25 Jun 2020   |   News

Coronaprofile: Can AI speed up the hunt for COVID-19 research results?

Research on COVID-19 is increasing exponentially, but how can experts find it quickly? Utrecht researcher Rens van de Schoot looks to AI for the answer

Prof. Rens van de Schoot, Utrecht University, the Netherlands. Photo: Utrecht University.

Researcher: Prof.
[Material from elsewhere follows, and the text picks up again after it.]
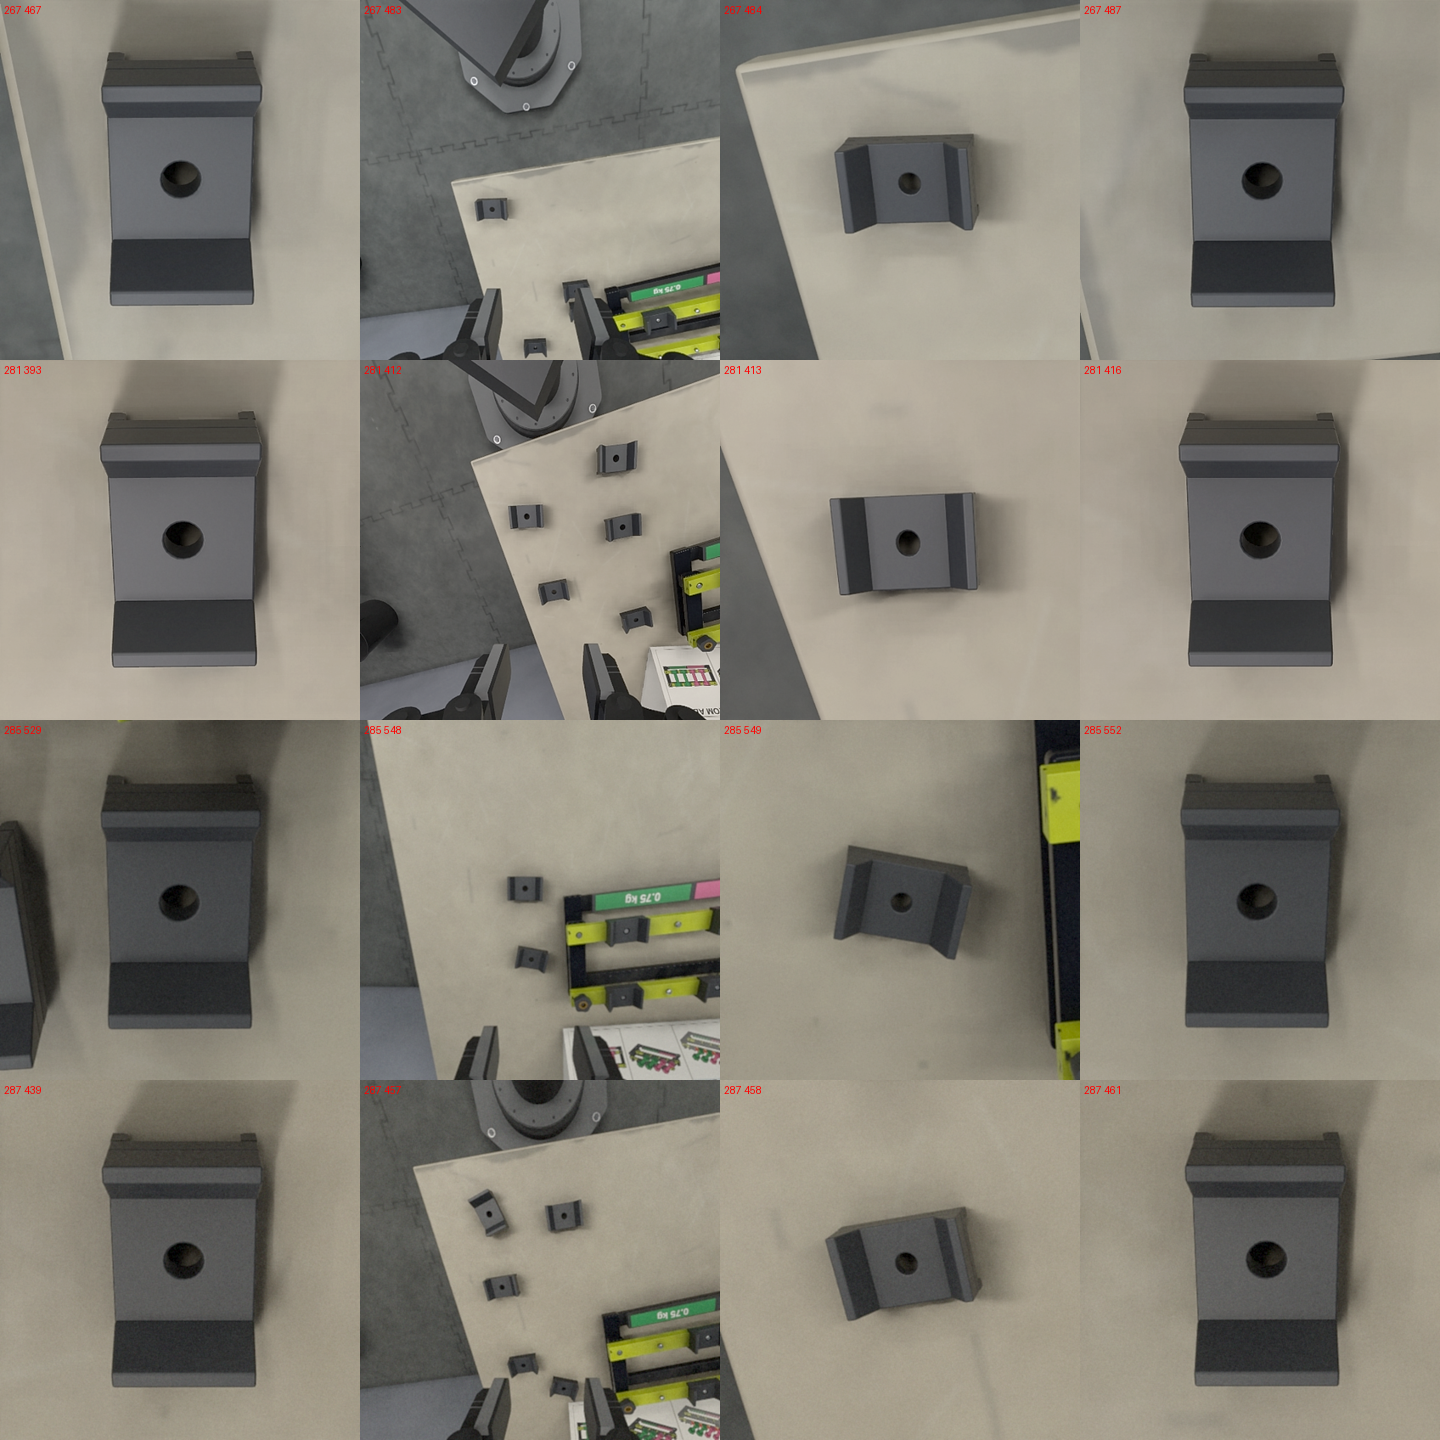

Rens van de Schoot, Utrecht University, the Netherlands

Research area: Statistics for small data

Key funder: The Dutch Research Council (NWO)

Links: www.asreview.nl; www.rensvandeschoot.com

Twitter @RensvdSchoot LinkedIn

On CrowdHelix: Seeking contributors for Open Source project ASReview

Throughout the research world, artificial intelligence is increasingly being applied to scanning complicated scientific literature more quickly than humans alone can do. At Utrecht University, Prof. Rens van de Schoot and his team are part of an international research community now applying that technology to COVID-19 publications.

In an edited email exchange with Diane M. Fresquez of Science|Business, van de Schoot talks about his work, and search for collaborators (have you got coding talent?) – initially, while under lockdown with his three children, aged six and under, who played quietly (or not so quietly) underfoot.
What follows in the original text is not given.